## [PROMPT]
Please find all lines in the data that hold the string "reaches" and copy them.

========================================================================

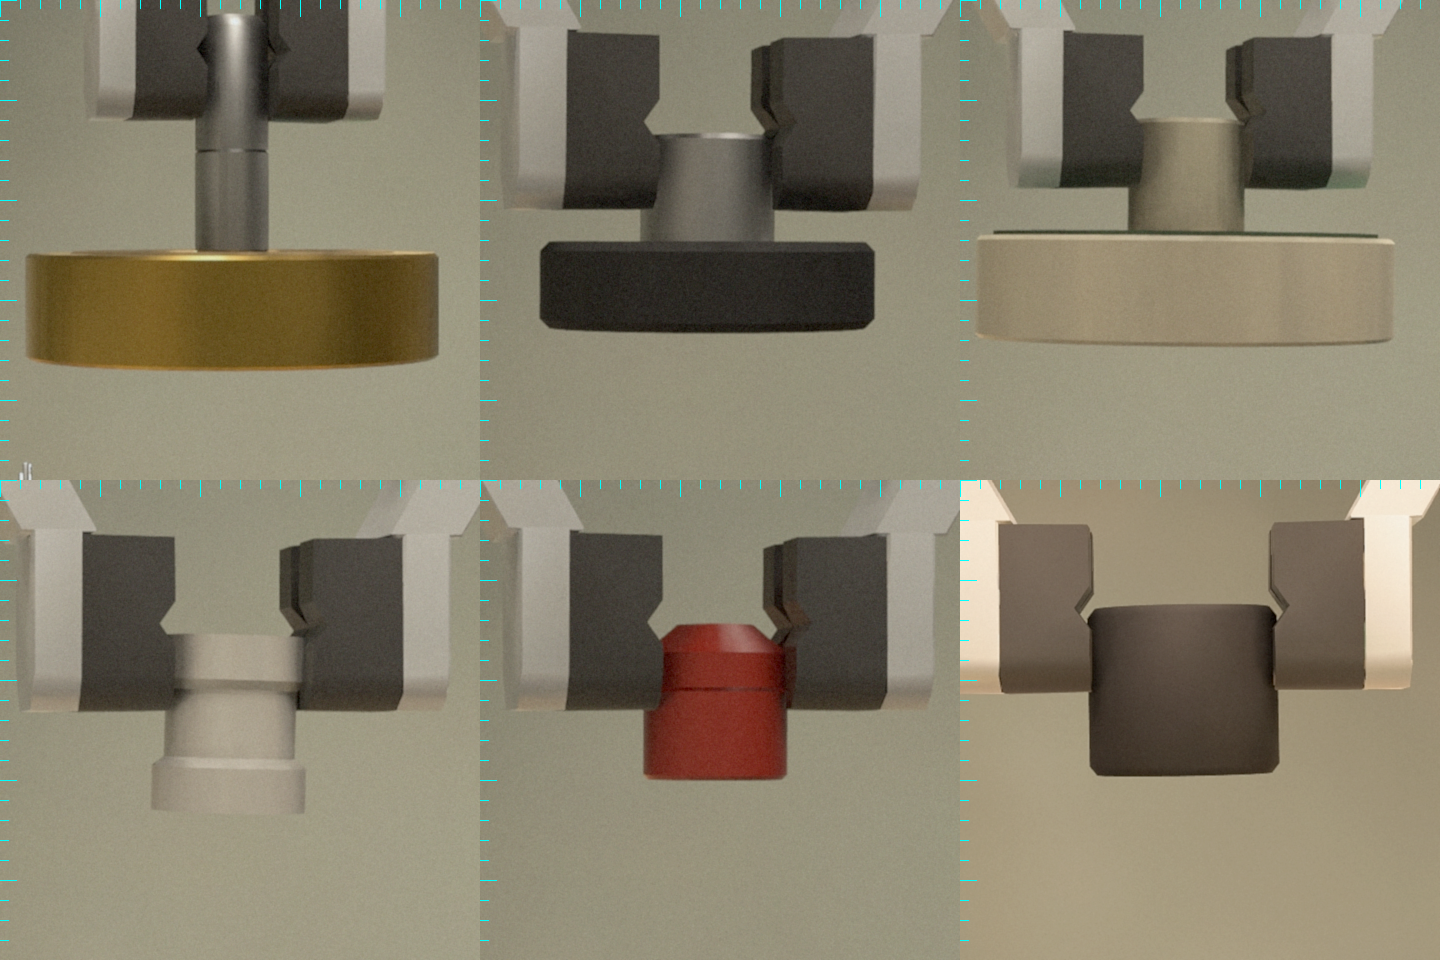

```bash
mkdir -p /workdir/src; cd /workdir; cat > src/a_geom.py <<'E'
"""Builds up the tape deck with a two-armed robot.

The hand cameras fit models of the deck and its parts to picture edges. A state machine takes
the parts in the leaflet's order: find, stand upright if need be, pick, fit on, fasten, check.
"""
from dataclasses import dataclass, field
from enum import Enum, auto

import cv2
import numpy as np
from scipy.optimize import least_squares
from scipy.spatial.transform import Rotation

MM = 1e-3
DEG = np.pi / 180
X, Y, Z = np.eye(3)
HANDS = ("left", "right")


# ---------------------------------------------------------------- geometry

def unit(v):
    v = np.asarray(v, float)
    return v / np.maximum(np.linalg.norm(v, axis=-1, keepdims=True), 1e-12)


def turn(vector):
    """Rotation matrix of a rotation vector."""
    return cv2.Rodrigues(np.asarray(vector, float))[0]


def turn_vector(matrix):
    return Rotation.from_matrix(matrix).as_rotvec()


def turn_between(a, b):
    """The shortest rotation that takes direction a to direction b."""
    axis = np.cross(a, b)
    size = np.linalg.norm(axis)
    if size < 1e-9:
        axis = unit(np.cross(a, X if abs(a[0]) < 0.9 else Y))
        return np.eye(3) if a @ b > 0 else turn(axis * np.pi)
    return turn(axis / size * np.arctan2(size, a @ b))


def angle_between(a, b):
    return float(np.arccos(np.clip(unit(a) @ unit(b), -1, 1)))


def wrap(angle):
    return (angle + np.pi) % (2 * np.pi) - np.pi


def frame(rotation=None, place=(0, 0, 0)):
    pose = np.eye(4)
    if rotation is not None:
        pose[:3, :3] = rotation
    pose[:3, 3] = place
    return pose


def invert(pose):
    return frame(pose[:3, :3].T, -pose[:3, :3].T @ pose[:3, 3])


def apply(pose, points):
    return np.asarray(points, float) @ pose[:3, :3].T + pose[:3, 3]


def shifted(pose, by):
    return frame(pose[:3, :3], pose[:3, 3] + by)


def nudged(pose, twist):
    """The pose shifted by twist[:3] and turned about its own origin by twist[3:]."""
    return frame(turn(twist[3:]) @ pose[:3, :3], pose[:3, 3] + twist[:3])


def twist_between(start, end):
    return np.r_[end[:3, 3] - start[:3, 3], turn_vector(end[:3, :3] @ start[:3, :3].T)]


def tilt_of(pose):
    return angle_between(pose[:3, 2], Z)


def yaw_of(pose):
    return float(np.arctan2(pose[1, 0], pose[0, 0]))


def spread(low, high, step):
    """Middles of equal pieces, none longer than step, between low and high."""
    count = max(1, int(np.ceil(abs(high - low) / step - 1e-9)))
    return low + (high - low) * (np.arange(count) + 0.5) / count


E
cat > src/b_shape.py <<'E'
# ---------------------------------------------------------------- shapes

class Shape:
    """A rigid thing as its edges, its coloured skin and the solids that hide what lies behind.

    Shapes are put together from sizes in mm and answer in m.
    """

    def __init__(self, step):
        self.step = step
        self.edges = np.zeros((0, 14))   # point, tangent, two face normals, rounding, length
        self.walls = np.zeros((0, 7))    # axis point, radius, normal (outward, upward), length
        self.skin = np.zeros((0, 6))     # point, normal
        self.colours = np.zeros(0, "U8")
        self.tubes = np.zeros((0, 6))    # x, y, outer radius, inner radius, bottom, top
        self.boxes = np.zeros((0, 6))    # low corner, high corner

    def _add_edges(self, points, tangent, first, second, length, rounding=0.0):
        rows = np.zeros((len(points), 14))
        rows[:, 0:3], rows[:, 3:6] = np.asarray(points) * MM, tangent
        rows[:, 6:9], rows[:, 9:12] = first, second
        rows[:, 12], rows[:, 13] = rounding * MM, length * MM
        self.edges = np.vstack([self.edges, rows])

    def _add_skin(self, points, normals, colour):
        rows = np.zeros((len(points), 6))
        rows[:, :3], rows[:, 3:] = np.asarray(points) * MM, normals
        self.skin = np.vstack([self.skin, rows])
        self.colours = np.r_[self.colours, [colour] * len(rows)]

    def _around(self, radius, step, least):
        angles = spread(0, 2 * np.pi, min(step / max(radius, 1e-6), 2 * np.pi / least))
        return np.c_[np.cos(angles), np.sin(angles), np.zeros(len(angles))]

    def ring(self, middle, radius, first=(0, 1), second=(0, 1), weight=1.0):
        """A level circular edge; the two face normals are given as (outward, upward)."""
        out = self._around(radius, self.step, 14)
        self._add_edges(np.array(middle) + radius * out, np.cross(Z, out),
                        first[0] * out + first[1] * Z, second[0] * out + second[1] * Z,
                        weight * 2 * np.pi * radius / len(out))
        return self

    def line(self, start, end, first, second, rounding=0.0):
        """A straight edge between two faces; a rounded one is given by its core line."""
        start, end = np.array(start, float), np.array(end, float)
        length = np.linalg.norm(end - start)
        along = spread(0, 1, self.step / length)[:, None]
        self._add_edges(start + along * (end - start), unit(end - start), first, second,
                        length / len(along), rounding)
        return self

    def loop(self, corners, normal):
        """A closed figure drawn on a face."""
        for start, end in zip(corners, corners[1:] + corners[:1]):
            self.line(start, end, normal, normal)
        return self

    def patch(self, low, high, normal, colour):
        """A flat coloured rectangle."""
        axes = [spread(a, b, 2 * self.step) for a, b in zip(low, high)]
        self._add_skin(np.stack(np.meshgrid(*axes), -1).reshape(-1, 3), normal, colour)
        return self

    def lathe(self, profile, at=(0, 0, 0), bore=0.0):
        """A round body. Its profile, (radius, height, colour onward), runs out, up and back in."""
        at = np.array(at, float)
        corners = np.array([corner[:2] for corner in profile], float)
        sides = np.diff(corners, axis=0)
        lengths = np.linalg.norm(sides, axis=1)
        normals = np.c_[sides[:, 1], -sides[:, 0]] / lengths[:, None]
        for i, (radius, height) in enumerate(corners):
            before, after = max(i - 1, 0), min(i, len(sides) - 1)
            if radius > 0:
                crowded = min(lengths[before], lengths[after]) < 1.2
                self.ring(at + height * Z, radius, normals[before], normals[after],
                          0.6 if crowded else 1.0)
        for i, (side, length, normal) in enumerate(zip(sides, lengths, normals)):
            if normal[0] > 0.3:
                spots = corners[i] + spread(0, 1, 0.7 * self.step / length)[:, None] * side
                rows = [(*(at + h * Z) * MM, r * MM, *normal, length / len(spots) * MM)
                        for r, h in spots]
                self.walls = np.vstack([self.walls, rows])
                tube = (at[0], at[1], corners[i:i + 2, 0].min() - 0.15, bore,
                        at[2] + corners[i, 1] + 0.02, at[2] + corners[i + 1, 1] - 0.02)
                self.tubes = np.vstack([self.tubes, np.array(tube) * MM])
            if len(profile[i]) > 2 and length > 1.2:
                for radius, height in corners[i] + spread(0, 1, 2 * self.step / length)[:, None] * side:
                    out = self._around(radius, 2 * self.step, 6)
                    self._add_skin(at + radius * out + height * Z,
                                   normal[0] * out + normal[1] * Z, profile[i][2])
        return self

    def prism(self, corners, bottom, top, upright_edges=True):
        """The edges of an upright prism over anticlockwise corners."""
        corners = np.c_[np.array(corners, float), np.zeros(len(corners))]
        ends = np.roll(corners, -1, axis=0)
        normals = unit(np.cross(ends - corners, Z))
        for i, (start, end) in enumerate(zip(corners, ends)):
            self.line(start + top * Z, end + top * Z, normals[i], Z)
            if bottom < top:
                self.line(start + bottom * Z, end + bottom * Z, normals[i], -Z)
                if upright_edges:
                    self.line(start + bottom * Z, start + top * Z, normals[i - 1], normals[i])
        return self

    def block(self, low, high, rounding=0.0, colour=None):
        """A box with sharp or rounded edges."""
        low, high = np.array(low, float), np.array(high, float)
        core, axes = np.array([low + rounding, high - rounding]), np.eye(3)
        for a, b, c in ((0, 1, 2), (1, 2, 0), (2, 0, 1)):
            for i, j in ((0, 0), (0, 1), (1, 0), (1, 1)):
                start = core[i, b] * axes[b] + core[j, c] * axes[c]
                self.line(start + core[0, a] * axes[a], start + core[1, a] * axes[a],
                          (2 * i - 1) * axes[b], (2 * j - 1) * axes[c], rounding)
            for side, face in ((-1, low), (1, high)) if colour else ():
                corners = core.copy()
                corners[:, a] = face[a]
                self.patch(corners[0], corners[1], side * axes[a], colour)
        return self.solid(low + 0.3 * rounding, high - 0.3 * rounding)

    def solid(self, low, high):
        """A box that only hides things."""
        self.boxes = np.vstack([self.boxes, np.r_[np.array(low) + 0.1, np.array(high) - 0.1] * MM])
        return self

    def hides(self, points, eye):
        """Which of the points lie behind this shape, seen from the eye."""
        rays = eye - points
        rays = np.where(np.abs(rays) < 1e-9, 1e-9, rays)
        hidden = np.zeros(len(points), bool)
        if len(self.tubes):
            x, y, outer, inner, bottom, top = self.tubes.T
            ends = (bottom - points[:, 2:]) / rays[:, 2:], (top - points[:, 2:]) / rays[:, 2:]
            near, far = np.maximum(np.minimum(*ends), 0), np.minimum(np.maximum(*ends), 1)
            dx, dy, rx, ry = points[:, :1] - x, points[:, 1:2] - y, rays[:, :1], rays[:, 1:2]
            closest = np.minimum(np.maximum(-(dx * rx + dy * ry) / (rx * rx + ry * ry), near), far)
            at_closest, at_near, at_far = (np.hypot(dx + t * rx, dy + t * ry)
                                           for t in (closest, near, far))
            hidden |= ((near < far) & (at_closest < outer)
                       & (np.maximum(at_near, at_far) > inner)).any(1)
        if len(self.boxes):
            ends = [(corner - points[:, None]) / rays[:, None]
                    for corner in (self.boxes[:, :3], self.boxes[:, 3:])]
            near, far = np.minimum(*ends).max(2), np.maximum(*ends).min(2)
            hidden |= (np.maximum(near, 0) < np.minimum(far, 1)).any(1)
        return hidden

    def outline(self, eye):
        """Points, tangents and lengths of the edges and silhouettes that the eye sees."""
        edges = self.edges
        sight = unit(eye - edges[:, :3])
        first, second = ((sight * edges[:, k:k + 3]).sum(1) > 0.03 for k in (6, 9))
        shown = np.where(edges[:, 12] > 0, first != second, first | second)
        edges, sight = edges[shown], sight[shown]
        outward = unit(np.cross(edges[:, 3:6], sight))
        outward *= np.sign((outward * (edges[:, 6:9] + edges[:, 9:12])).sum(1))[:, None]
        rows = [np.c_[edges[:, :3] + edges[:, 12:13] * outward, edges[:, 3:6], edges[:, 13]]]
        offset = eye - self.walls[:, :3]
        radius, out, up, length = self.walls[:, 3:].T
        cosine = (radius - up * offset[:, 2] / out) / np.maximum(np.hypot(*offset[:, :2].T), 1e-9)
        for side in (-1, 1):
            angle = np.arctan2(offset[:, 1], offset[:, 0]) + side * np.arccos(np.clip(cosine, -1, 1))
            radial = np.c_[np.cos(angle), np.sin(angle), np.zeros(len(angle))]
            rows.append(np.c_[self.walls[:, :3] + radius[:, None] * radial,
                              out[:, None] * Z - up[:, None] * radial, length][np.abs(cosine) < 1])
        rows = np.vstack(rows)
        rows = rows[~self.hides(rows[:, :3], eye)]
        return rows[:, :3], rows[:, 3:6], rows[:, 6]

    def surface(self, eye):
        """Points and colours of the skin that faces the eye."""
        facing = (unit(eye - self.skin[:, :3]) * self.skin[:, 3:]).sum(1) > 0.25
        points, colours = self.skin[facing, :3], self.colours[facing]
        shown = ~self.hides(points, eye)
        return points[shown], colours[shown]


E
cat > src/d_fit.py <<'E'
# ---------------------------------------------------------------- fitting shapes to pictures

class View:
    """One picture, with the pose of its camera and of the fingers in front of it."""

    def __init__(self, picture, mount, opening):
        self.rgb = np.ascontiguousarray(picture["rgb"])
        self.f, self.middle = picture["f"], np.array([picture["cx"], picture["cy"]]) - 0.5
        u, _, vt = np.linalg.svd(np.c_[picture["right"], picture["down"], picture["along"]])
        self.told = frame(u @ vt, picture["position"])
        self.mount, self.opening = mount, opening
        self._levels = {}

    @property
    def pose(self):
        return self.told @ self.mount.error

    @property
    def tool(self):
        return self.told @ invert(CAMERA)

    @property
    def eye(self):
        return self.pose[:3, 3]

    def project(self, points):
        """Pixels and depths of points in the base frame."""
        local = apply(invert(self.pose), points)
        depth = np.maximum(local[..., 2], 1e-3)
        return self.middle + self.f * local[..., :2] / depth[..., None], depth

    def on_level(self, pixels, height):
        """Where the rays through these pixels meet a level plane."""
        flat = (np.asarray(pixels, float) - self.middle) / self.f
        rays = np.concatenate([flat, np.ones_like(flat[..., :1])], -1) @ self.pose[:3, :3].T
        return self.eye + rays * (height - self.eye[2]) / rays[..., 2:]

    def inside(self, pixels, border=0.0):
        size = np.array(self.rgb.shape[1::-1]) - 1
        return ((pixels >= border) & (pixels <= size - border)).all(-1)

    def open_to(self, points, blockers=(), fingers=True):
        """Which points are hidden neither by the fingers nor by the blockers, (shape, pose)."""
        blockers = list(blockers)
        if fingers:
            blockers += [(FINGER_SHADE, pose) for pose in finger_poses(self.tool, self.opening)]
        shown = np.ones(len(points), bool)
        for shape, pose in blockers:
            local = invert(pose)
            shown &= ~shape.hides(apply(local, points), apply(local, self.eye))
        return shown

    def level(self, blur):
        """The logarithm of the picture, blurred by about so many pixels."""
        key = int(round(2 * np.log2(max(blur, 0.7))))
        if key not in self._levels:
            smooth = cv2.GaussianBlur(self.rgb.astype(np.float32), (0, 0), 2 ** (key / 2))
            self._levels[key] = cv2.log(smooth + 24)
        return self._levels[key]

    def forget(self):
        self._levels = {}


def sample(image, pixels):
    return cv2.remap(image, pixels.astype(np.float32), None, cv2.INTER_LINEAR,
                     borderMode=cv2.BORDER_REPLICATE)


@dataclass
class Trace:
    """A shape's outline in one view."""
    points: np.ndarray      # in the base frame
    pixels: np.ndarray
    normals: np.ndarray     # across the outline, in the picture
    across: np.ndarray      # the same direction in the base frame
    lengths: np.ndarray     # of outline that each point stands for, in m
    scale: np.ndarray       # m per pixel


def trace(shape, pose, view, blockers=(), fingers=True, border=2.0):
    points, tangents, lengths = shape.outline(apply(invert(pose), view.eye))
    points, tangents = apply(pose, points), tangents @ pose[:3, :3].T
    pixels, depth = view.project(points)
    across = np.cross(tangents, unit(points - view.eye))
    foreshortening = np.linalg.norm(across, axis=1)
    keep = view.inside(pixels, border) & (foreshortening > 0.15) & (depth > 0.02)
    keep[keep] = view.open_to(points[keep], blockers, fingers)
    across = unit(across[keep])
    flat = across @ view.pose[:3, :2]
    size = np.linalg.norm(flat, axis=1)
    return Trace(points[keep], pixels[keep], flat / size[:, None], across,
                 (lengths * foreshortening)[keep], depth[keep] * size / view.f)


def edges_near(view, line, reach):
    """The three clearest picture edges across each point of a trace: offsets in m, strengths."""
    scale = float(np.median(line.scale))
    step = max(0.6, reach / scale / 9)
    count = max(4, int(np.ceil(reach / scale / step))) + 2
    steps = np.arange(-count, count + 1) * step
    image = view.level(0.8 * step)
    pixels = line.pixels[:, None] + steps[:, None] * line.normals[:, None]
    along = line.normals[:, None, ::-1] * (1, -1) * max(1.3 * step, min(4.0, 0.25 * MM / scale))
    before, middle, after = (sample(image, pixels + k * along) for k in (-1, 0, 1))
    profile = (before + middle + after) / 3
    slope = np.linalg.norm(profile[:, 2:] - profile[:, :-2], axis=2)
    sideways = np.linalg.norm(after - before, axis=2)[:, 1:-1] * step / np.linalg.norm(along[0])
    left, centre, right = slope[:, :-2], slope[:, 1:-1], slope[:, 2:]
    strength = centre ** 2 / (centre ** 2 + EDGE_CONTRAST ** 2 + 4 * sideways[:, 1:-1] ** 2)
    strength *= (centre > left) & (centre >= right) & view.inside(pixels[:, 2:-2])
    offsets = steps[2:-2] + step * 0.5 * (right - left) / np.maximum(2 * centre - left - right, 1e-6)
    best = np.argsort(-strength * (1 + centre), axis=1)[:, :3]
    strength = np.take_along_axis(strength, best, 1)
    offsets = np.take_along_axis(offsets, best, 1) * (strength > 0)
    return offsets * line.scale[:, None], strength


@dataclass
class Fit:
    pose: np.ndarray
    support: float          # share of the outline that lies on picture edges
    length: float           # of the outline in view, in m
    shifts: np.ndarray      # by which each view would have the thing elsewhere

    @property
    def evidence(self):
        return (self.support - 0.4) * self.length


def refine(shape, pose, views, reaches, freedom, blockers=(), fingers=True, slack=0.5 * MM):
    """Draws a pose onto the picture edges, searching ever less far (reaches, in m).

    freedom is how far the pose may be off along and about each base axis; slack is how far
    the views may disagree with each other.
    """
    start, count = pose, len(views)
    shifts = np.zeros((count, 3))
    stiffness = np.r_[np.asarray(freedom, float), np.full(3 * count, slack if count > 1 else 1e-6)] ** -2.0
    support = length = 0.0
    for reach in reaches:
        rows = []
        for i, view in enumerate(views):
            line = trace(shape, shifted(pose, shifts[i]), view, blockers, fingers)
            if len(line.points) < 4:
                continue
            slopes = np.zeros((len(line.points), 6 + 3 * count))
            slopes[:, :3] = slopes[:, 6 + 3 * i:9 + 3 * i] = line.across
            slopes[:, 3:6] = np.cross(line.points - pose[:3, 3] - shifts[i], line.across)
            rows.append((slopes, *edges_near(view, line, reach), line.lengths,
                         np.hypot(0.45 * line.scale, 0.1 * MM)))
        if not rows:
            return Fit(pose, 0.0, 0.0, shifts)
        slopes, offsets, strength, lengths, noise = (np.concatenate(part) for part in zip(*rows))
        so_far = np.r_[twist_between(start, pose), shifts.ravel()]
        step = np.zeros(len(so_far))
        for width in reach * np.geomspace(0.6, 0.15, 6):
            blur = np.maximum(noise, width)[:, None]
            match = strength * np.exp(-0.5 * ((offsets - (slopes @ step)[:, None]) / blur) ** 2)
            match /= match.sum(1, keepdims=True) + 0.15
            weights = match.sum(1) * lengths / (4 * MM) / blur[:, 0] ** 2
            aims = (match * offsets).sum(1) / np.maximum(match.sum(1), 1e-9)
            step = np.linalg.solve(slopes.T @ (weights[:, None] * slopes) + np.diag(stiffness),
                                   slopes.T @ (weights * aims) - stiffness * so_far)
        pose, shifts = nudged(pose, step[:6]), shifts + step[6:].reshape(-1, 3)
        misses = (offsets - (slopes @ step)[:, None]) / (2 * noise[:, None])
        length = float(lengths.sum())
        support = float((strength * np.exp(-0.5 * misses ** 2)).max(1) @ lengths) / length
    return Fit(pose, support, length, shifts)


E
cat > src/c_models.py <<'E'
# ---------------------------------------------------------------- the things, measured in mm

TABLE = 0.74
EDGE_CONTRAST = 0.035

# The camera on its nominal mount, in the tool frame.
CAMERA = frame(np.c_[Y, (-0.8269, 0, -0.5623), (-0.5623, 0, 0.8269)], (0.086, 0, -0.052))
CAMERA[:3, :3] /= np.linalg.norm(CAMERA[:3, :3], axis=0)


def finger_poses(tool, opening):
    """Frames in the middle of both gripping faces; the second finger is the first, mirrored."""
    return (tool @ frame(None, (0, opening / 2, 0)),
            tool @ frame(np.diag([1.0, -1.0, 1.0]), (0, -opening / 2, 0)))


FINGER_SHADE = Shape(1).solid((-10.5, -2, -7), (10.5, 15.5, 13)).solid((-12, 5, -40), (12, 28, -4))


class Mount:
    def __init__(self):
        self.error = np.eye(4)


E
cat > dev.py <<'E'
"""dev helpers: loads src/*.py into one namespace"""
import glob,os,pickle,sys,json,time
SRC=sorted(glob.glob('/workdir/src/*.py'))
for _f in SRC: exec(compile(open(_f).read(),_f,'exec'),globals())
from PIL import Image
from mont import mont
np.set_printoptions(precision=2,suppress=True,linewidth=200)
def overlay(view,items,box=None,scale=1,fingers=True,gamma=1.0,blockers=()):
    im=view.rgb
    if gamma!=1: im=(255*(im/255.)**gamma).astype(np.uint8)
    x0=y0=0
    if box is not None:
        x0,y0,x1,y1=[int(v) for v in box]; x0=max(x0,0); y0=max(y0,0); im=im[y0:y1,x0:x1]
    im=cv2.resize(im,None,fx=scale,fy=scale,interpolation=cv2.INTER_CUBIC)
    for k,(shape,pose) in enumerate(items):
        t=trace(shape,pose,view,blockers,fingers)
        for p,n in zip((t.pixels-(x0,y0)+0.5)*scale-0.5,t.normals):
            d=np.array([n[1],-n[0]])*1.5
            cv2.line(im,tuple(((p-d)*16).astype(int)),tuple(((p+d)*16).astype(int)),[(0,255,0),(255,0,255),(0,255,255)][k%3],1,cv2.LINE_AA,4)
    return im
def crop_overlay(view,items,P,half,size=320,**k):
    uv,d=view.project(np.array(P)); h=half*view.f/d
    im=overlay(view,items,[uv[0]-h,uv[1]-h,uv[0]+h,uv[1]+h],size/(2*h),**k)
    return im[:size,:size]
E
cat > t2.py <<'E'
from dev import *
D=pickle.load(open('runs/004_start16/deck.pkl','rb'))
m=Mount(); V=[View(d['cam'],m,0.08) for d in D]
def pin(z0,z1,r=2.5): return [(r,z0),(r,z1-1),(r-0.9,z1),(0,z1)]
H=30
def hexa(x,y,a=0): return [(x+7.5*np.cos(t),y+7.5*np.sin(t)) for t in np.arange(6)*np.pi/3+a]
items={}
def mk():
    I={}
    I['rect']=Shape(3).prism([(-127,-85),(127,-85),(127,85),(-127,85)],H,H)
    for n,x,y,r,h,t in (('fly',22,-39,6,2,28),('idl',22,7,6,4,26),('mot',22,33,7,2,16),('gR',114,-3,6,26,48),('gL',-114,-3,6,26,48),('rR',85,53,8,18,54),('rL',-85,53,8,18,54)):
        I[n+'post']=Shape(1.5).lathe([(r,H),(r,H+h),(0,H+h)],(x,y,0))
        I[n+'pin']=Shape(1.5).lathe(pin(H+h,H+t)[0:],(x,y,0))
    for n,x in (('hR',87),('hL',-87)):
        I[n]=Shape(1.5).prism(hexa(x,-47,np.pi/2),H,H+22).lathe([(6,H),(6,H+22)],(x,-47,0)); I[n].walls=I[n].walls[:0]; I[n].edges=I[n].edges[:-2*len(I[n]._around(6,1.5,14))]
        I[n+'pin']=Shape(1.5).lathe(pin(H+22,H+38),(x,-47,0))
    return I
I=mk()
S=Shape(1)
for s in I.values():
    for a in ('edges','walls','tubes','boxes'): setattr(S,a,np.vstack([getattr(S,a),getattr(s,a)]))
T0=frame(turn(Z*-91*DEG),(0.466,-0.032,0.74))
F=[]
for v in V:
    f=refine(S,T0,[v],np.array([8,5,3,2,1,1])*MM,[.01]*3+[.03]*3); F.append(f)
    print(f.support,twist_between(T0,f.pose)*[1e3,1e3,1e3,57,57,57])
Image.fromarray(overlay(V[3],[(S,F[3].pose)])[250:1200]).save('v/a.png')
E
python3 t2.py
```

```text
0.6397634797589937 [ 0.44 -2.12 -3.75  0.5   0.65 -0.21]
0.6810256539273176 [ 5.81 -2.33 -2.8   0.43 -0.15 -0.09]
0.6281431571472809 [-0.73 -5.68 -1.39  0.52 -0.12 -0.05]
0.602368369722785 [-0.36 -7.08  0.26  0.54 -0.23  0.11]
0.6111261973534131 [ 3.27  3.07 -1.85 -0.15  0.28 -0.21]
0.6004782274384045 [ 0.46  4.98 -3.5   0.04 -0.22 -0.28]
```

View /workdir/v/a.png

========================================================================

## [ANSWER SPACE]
def refine(shape, pose, views, reaches, freedom, blockers=(), fingers=True, slack=0.5 * MM):
    """Draws a pose onto the picture edges, searching ever less far (reaches, in m).
    for reach in reaches:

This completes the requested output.